Using the repair technique described in this disclosure, DED techniques can be used to repair aerospace parts 10 that would not otherwise be eligible for DED repairs. As a result, the number of available repair methods for aerospace parts 10 is expanded.

Discussion of Possible Embodiments

The following are non-exclusive descriptions of possible embodiments of the present invention.

A method of repairing an aerospace part, which is made from a base material, includes inspecting the aerospace part to identify a worn or defective repair region that requires repair. A repair procedure is performed on the repair region using a directed energy deposition (DED) energy/powder head. The repair procedure includes depositing, using the DED energy/powder head, a first layer of DED powder material in the repair region; melting and consolidating, using energy from the DED energy/powder head, the first layer of DED powder material to form a first repair layer having a first pre-determined residual stress state; and repeating the depositing and melting and consolidating steps to create a desired plurality of repair layers. Each of the plurality of repair layers has a pre-determined residual stress state. The residual stress state of each of the plurality of repair layers is imparted using selected levels of DED powder material feed to the repair region, intensity of energy directed from the DED energy/powder head to the repair region, rate at which the DED energy/powder head traverses the repair region, and auxiliary heating and/or cooling provided to the repair region. The aerospace part is returned to service after completion of the desired repair.

The method of the preceding paragraph can optionally include, additionally and/or alternatively, any one or more of the following features, configurations and/or additional elements:

The method of the preceding paragraph, wherein the base material comprises a titanium alloy, a superalloy material, or a specialty steel alloy.

The method of the any of the preceding paragraphs, wherein the repair procedure includes filling cracks in the repair region.

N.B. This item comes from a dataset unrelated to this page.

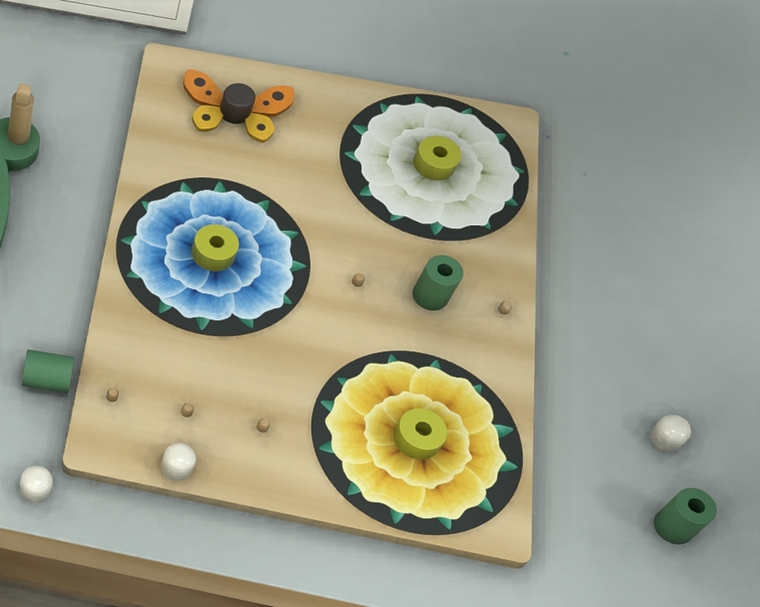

The method of the preceding paragraph, wherein the DED powder material has the same composition as the base material.

The method of the preceding paragraph, wherein the DED powder material has a different composition as the base material.

The method of the any of the preceding paragraphs, wherein the repair procedure includes reestablishing a worn surface contour in the repair region.

The method of the preceding paragraph, wherein the DED powder material has the same composition as the base material.

The method of the preceding paragraph, wherein the DED powder material has a different composition as the base material.

The method of the any of the preceding paragraphs, wherein the aerospace part is a component of a gas turbine engine.

A repaired aerospace part has a substrate made from a base material and a plurality of repair layers formed on the substrate using directed energy deposition (DED) techniques. Each of the plurality of repair layers has a pre-determined residual stress state.

The repaired aerospace part of the preceding paragraph can optionally include, additionally and/or alternatively, any one or more of the following features, configurations and/or additional elements:

The repaired aerospace part of the preceding paragraph, wherein the aerospace part is a component of a gas turbine engine.

While the invention has been described with reference to an exemplary embodiment(s), it will be understood by those skilled in the art that various changes may be made and equivalents may be substituted for elements thereof without departing from the scope of the invention. In addition, many modifications may be made to adapt a particular situation or material to the teachings of the invention without departing from the essential scope thereof. Therefore, it is intended that the invention not be limited to the particular embodiment(s) disclosed, but that the invention will include all embodiments falling within the scope of the appended claims.